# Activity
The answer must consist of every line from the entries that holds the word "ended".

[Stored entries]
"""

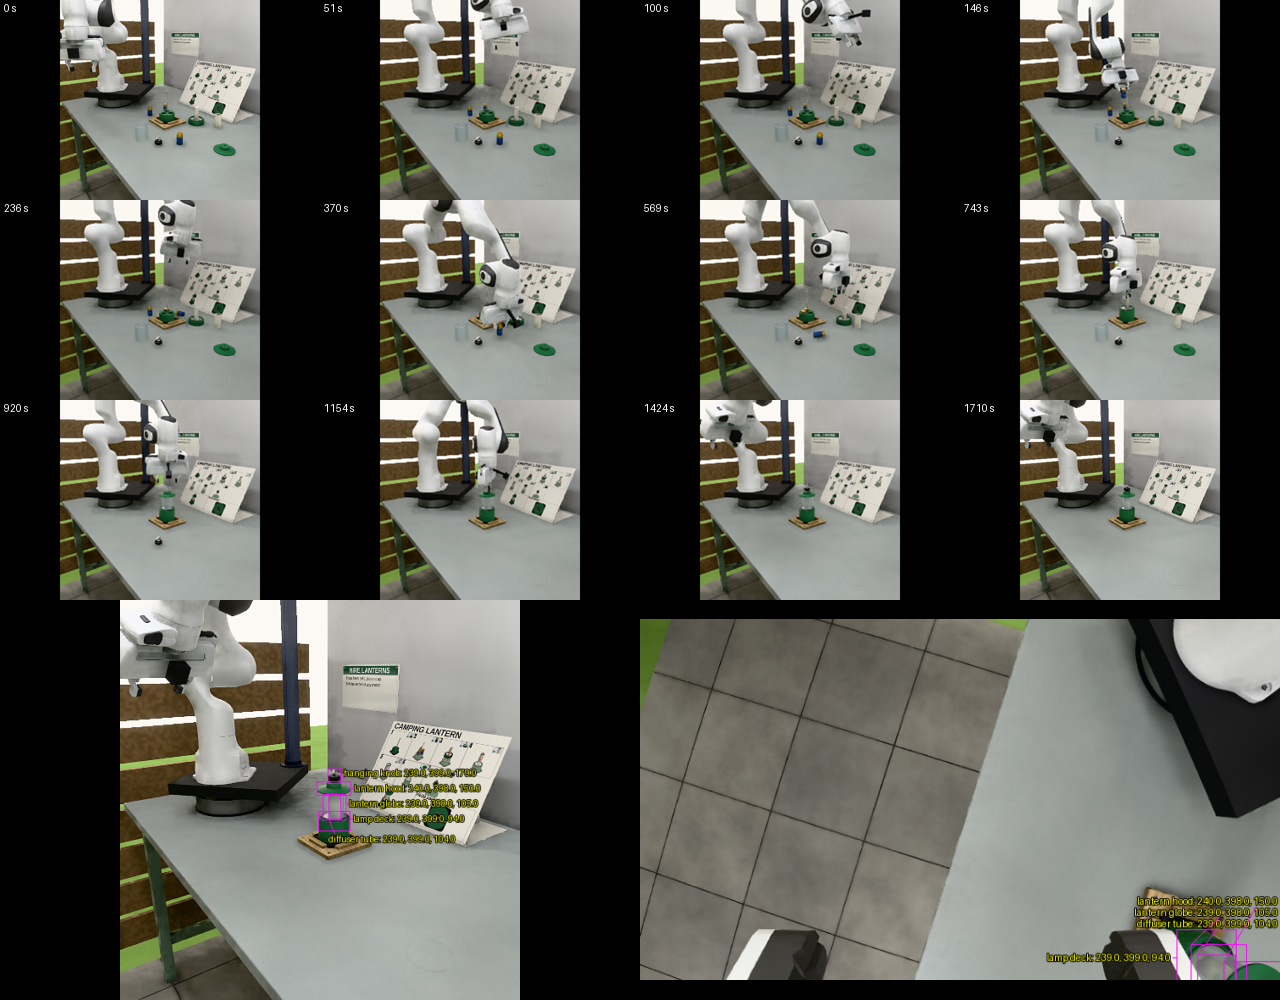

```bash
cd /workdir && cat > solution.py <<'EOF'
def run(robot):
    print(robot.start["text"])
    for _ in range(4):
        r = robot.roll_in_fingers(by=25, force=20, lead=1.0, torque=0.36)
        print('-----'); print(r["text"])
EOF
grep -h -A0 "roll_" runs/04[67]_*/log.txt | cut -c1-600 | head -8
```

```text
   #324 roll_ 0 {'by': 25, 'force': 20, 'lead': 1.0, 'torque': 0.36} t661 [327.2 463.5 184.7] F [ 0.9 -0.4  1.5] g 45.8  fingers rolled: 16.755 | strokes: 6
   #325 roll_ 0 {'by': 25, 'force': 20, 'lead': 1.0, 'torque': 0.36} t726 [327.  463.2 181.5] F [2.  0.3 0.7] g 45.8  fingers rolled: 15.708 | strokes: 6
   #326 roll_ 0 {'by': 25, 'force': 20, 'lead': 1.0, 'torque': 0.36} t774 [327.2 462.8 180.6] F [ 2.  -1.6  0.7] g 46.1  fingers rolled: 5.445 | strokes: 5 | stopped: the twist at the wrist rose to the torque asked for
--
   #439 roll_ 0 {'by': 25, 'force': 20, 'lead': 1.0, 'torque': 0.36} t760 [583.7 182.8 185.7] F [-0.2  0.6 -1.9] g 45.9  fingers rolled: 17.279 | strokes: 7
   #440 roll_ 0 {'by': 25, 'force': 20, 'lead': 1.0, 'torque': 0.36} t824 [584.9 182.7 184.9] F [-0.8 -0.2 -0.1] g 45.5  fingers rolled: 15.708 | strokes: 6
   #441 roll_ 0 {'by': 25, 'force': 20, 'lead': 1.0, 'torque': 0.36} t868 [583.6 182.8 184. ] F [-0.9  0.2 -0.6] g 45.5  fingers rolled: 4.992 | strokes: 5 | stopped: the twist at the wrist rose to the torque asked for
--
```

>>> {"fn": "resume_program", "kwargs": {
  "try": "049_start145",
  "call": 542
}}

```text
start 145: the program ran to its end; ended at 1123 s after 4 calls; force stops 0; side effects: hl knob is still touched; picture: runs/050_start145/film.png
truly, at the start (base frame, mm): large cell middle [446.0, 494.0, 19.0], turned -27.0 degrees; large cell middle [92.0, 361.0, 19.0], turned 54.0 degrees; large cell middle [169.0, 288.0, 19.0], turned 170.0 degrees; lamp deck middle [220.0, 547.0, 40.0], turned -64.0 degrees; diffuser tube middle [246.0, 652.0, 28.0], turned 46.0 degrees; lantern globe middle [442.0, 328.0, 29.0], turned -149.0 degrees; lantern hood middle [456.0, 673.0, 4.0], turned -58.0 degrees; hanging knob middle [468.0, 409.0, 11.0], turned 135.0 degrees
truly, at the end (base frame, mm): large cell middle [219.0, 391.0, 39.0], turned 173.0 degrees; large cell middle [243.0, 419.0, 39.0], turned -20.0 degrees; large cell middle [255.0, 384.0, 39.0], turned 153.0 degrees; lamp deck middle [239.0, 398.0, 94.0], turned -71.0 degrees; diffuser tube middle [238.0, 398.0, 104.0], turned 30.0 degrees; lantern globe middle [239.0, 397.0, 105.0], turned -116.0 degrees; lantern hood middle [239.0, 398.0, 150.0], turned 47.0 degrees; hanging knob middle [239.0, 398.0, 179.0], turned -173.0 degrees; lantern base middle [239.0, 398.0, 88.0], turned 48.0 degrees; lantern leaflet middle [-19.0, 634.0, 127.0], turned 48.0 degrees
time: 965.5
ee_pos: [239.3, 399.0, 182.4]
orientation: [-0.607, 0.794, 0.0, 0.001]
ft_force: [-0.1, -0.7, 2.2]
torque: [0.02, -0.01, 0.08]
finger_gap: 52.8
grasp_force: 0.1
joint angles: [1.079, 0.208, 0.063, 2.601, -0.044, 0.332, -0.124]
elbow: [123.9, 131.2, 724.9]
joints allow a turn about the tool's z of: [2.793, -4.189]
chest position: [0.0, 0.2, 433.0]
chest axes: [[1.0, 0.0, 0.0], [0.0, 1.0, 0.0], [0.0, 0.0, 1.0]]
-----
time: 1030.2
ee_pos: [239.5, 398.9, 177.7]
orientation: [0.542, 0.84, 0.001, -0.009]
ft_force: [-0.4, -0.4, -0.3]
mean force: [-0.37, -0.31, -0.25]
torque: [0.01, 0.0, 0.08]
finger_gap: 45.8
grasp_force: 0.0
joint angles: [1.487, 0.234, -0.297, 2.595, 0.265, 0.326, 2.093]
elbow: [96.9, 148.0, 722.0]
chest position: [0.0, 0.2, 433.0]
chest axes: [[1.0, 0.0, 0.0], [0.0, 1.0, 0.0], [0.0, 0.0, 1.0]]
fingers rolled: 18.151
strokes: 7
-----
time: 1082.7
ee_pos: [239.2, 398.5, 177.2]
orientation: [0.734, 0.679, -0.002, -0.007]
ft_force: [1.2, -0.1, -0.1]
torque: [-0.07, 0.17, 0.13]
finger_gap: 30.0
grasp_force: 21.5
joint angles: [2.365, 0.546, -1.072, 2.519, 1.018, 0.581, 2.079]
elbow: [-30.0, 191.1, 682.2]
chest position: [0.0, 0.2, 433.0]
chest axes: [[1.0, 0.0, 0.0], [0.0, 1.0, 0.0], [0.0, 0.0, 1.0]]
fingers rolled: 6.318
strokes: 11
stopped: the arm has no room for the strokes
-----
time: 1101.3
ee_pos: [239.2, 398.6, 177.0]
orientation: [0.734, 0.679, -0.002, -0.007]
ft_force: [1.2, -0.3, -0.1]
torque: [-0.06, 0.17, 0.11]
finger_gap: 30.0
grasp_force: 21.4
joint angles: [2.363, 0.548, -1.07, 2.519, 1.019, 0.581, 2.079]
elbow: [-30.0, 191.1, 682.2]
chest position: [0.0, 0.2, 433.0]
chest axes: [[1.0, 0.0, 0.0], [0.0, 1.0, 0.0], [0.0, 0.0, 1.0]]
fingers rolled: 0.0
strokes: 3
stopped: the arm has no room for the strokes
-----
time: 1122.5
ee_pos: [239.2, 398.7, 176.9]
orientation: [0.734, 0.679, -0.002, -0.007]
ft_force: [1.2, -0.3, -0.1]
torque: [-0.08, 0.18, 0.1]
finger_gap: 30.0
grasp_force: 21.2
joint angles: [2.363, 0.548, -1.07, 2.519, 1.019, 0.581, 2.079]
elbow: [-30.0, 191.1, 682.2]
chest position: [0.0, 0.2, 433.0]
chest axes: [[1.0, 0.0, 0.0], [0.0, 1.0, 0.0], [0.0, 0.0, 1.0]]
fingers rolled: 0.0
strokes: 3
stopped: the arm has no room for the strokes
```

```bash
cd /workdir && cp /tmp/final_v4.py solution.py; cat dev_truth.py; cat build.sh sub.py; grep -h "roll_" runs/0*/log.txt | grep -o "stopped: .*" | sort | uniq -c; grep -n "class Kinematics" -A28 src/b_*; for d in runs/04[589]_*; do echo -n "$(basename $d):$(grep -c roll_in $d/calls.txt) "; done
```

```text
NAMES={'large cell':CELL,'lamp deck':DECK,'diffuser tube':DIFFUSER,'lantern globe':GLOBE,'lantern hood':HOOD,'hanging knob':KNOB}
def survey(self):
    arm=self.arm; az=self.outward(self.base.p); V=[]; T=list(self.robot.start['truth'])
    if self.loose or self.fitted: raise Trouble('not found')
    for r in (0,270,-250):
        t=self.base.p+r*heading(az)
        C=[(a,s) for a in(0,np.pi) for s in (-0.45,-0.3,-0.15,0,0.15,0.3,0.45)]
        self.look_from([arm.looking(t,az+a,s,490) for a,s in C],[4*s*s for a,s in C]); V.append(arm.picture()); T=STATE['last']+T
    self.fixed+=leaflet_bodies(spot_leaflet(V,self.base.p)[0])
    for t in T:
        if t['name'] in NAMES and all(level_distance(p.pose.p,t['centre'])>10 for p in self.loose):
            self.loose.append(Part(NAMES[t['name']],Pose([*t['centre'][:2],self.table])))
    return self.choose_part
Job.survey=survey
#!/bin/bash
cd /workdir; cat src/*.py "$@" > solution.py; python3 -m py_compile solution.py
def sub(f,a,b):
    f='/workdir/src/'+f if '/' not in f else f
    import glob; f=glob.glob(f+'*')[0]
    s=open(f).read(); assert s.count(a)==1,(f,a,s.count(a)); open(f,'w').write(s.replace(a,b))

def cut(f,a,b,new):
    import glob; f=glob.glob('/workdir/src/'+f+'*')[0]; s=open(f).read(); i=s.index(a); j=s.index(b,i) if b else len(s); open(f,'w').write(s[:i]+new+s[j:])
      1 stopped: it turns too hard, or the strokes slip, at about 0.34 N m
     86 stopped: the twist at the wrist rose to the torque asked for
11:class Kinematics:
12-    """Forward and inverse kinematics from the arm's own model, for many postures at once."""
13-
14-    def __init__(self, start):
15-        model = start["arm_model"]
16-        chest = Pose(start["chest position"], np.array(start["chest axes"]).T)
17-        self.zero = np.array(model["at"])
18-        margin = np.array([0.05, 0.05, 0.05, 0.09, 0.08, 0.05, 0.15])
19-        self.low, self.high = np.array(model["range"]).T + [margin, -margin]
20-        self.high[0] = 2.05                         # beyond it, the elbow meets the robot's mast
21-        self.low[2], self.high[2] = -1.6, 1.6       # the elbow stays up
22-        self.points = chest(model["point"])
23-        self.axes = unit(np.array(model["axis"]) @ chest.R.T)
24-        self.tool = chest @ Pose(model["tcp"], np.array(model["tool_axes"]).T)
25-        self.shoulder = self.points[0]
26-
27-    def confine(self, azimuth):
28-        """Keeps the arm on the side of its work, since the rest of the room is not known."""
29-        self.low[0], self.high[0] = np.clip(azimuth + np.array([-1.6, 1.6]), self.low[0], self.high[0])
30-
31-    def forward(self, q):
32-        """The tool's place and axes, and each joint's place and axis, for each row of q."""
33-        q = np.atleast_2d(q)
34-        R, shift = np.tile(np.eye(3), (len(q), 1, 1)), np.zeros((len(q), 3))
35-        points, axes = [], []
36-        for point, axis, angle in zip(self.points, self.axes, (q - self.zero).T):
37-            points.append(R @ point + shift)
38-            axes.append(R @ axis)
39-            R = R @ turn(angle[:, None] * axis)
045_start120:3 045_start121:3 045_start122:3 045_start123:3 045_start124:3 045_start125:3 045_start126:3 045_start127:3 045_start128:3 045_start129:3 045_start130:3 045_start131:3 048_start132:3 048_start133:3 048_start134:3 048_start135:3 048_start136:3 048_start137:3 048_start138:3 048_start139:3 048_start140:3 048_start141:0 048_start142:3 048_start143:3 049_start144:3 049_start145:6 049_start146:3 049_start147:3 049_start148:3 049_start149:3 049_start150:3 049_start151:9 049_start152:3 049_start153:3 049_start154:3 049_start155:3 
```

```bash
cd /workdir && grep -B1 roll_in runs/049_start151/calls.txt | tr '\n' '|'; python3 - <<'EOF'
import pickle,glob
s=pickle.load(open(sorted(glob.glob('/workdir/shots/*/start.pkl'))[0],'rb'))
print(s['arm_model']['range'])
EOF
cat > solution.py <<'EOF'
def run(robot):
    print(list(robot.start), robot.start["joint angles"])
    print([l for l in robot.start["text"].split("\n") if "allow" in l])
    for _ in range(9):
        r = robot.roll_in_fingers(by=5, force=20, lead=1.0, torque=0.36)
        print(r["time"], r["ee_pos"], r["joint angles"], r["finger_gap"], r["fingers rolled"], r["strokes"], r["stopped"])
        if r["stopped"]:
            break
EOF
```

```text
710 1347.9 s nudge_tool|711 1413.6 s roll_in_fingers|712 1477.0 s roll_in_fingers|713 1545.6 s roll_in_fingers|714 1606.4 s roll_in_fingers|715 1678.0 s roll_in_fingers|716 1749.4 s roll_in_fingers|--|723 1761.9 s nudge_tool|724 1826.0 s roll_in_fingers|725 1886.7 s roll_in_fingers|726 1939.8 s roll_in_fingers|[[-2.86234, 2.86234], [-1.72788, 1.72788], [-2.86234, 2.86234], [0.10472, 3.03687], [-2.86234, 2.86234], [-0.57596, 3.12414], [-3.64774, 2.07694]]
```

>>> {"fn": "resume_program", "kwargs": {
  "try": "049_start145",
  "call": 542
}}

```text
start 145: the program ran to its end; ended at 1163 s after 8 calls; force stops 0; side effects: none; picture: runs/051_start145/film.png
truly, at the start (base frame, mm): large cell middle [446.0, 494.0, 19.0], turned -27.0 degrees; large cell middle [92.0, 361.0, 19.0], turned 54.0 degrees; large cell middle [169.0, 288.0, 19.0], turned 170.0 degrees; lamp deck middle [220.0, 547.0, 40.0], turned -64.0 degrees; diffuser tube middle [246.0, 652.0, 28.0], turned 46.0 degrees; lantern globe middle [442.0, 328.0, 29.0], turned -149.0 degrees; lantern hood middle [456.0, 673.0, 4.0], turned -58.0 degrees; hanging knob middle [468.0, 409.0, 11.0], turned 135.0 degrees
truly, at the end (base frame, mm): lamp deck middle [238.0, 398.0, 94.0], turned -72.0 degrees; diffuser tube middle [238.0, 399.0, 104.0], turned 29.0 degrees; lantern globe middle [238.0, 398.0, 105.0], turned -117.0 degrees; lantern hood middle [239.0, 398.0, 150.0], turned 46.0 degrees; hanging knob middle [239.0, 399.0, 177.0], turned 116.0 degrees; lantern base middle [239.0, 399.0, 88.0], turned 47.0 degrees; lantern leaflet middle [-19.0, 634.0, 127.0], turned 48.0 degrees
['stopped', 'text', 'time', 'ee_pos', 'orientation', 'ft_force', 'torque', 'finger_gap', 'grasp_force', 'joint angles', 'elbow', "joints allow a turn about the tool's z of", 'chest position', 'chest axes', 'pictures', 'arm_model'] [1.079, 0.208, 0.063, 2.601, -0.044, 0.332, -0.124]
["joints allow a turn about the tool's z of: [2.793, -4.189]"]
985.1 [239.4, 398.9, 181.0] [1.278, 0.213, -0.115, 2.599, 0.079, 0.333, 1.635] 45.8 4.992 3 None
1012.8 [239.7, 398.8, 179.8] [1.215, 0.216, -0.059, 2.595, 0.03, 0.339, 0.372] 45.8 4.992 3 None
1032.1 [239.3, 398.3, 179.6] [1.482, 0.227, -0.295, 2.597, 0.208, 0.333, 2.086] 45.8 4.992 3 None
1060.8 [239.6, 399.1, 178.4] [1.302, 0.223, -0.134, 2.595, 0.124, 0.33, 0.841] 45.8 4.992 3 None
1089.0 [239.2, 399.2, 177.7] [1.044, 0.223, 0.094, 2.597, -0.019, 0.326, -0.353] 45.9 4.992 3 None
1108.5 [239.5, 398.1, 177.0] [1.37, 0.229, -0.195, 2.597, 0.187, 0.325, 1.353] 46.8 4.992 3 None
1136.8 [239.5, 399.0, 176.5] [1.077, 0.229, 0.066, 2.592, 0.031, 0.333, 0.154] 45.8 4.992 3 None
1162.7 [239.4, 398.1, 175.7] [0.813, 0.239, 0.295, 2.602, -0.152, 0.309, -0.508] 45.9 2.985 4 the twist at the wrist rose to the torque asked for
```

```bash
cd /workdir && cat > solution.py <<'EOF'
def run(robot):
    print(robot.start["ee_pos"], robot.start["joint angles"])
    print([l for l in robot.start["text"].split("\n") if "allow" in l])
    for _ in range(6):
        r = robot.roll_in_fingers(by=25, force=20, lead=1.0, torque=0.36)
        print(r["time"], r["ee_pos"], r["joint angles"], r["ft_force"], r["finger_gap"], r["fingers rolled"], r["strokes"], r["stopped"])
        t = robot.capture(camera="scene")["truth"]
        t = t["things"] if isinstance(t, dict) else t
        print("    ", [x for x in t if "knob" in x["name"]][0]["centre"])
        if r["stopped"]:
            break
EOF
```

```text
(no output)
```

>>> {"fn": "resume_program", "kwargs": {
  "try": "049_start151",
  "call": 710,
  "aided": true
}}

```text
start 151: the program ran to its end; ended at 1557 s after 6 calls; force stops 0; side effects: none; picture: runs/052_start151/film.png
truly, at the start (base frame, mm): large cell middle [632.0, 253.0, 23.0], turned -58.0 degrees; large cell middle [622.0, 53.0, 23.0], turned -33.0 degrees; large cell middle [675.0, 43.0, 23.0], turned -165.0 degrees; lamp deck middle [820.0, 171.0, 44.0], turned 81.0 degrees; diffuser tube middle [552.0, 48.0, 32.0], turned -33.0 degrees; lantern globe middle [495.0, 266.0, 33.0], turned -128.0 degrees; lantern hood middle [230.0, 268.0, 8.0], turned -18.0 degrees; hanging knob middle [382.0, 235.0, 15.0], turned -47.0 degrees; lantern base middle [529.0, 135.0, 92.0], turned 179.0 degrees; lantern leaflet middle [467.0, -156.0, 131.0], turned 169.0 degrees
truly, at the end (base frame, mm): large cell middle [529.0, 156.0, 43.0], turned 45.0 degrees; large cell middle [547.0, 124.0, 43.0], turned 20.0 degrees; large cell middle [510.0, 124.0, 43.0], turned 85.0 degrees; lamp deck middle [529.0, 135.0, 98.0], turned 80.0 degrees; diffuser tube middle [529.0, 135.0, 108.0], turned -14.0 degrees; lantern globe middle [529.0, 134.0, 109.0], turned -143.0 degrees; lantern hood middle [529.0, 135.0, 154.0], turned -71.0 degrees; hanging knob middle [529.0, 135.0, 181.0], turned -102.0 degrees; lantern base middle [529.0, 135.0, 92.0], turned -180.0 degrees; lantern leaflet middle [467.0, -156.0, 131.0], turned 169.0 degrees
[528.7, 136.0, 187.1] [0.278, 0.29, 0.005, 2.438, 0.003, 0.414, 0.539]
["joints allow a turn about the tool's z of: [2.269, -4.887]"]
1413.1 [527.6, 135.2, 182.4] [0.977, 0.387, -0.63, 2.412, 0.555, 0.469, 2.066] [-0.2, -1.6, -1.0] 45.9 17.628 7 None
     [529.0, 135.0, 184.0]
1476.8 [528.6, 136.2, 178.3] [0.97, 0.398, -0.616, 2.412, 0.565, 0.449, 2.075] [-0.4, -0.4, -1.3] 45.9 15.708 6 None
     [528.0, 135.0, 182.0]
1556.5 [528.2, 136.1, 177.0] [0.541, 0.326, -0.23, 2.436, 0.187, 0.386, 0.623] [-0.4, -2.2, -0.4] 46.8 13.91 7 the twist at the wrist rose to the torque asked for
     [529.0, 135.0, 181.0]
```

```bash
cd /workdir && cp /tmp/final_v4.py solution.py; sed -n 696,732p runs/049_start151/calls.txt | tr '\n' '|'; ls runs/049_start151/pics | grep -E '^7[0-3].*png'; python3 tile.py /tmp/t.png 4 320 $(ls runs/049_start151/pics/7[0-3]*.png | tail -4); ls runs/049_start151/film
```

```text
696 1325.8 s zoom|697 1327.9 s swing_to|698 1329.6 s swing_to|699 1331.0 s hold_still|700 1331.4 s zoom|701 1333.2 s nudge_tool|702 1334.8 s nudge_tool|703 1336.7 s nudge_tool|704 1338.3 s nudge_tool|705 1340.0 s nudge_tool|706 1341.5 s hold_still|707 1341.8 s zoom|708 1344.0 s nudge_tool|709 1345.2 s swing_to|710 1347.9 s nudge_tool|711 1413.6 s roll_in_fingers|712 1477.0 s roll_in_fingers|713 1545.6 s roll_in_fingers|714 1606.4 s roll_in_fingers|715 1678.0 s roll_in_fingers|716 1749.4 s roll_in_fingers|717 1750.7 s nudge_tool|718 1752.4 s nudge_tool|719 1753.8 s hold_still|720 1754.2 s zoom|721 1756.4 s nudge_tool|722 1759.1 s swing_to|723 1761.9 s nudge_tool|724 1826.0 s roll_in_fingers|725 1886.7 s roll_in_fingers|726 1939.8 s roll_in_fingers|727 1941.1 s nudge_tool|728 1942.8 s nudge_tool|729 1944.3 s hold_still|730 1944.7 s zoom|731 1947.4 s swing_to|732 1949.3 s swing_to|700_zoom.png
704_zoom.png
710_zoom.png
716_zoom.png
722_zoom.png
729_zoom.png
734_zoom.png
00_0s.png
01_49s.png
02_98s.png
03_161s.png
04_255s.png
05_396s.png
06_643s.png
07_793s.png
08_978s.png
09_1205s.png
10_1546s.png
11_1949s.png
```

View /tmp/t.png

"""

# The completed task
start 145: the program ran to its end; ended at 1123 s after 4 calls; force stops 0; side effects: hl knob is still touched; picture: runs/050_start145/film.png
start 145: the program ran to its end; ended at 1163 s after 8 calls; force stops 0; side effects: none; picture: runs/051_start145/film.png
start 151: the program ran to its end; ended at 1557 s after 6 calls; force stops 0; side effects: none; picture: runs/052_start151/film.png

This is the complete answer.